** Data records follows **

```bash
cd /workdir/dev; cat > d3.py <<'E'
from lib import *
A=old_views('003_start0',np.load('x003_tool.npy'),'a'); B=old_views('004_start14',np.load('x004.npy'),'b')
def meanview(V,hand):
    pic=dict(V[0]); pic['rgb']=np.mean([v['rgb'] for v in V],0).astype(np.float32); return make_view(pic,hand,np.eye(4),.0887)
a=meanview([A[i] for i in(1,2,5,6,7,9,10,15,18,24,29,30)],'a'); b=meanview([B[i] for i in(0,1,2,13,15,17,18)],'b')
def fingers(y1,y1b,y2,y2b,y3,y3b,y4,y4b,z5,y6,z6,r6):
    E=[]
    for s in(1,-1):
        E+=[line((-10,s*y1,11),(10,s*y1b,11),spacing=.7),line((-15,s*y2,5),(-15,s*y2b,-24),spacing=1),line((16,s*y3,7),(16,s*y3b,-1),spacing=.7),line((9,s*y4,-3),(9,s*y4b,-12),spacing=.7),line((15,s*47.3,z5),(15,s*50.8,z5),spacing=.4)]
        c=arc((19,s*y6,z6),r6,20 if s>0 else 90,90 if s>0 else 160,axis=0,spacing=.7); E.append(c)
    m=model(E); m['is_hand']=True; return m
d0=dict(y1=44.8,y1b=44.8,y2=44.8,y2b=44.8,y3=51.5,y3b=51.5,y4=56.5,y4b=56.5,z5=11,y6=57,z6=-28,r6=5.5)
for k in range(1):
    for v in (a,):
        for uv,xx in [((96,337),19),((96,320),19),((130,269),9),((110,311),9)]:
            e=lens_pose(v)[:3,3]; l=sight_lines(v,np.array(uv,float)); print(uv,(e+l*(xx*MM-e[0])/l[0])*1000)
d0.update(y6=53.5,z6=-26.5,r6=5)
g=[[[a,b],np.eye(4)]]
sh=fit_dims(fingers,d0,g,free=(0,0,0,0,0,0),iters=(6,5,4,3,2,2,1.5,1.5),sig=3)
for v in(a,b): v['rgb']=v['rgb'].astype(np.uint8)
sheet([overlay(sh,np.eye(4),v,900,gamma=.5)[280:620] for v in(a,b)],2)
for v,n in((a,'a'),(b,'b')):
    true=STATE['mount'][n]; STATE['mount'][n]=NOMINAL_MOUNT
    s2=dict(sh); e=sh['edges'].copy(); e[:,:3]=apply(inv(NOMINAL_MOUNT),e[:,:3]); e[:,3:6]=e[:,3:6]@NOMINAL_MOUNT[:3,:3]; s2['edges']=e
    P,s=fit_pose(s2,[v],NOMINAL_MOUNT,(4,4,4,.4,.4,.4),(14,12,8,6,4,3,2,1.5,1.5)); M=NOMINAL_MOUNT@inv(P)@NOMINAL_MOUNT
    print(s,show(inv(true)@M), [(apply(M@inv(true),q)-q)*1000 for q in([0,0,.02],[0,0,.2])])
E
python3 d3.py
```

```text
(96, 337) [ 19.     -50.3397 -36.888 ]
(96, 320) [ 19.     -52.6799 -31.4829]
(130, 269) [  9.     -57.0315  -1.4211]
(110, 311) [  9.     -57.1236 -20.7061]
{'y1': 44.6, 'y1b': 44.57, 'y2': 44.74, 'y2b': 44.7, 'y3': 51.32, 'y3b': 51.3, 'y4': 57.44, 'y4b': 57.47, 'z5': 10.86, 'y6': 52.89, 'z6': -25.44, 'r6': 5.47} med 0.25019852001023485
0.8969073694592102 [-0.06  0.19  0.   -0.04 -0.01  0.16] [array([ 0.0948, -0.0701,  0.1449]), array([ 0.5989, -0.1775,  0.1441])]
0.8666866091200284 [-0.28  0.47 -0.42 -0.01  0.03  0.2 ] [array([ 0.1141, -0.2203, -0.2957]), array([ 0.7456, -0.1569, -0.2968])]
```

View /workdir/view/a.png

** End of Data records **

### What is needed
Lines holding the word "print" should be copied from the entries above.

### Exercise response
            e=lens_pose(v)[:3,3]; l=sight_lines(v,np.array(uv,float)); print(uv,(e+l*(xx*MM-e[0])/l[0])*1000)
    print(s,show(inv(true)@M), [(apply(M@inv(true),q)-q)*1000 for q in([0,0,.02],[0,0,.2])])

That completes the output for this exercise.